Serialisability is the correctness criterion: a concurrent schedule is serialisable if its outcome is equivalent to some serial execution of the same transactions. Techniques to test or achieve serialisability include conflict-serialisability (conflict graphs) and view-serialisability.

Isolation Levels (practical settings)

Commercial DBMSs offer several isolation levels trading off strictness and performance. Typical levels are:

• Read Uncommitted: allows dirty reads; weakest isolation.
• Read Committed: prevents dirty reads but allows non-repeatable reads and phantoms.
• Repeatable Read: prevents dirty and non-repeatable reads but may allow phantoms (implementation dependent).
• Serializable: strongest level; guarantees serialisability.

Choosing an isolation level is an engineering trade-off between throughput and correctness guarantees required by the application.

4. Durability

Durability ensures that once a transaction has committed, its effects persist permanently, even in case of system crashes, power failures, or other faults. Committed updates are stored in non-volatile storage and will be available after recovery.

• Log-based recovery: WAL requires that log records describing modifications reach stable storage before the corresponding data pages are written to disk.
• Checkpoints: periodically write a snapshot and log position to reduce recovery time after a crash.
• Shadow paging and stable storage: alternative approaches that ensure durability without redo/undo logs (used less commonly in large systems).

Durability together with atomicity allows the system to recover to a state in which the effects of committed transactions are present and effects of uncommitted transactions are absent.

Recoverability and Related Concepts

Recoverability concerns whether a schedule allows recovery without violating atomicity or consistency. Important definitions:

• Recoverable schedule: if whenever a transaction Tj reads a value previously written by Ti, then the commit of Ti occurs before the commit of Tj. This prevents Tj from committing based on Ti's uncommitted data.
• Avoiding Cascading Aborts (ACA): schedules that prevent transactions from reading uncommitted data, so aborting one transaction does not force many rollbacks.
• Strict schedule: a stronger requirement where transactions cannot read or write an item modified by an uncommitted transaction; strict schedules simplify recovery.

Distributed Transactions and Atomic Commit

When a transaction spans multiple nodes or databases, atomicity is ensured by an atomic commit protocol, the common one being the Two-Phase Commit (2PC). 2PC has a coordinator and participants:

• Phase 1 (prepare): the coordinator asks participants to prepare to commit; each participant replies yes/no.
• Phase 2 (commit/abort): if all participants vote yes, the coordinator instructs commit; otherwise it instructs abort. Participants follow the instruction and acknowledge.

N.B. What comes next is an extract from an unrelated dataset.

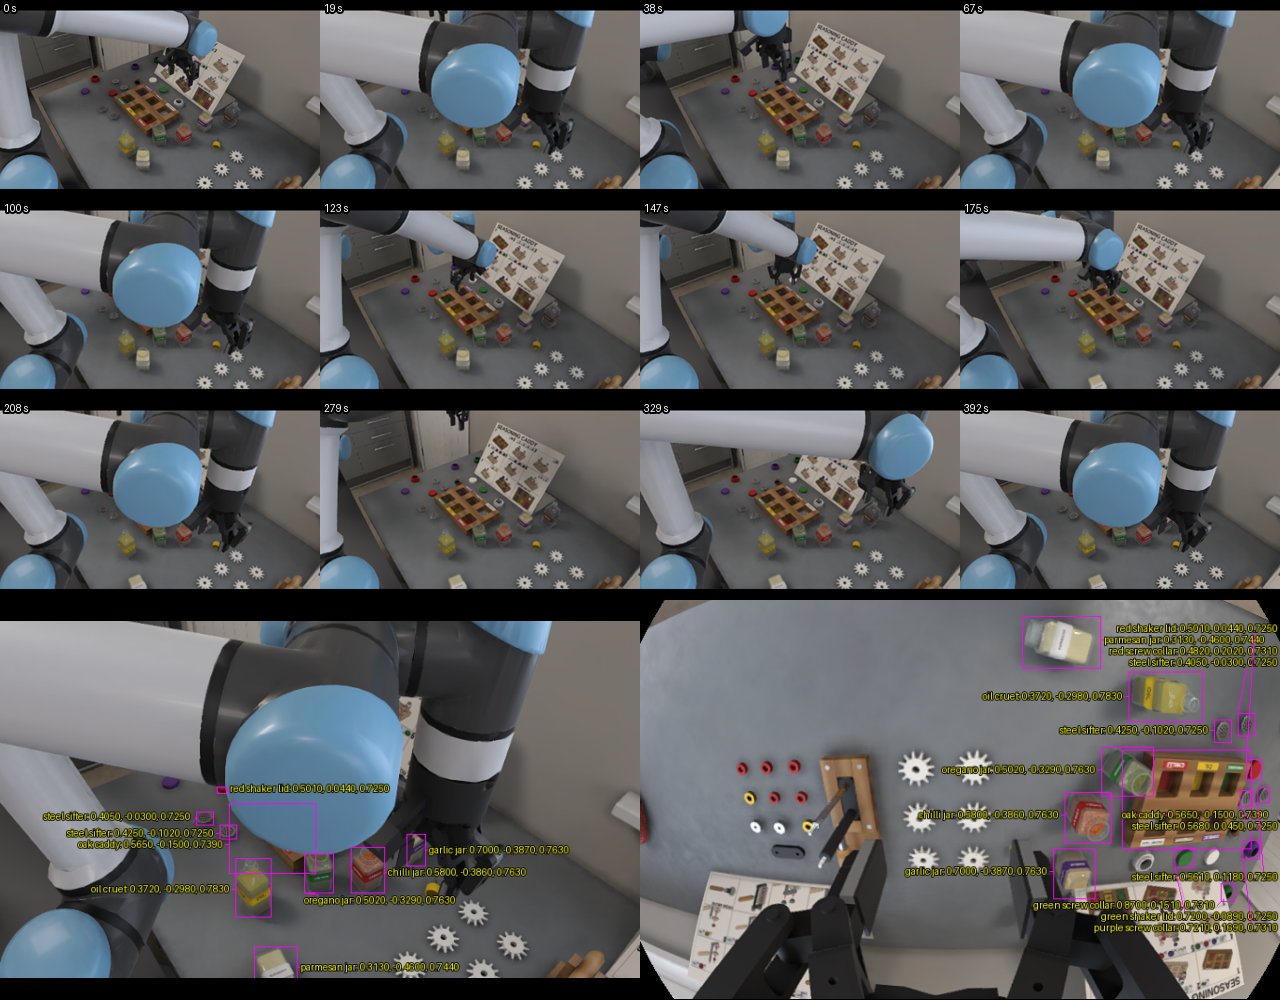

2PC ensures atomicity across distributed resources but can block if the coordinator fails; optimisations and non-blocking variants exist for production systems.

Summary and Practical Notes

• ACID provides the foundation for correct transaction processing: Atomicity, Consistency, Isolation, Durability.
• Implementation relies on logs, locking protocols, timestamps, validation, checkpoints and recovery algorithms.
• Understanding anomalies, serialisability, and recovery properties (recoverable schedules, strict schedules) is essential for designing correct concurrent systems.
• In practice, DBMSs allow tuning (isolation levels, concurrency control modes) to balance correctness and performance depending on application needs.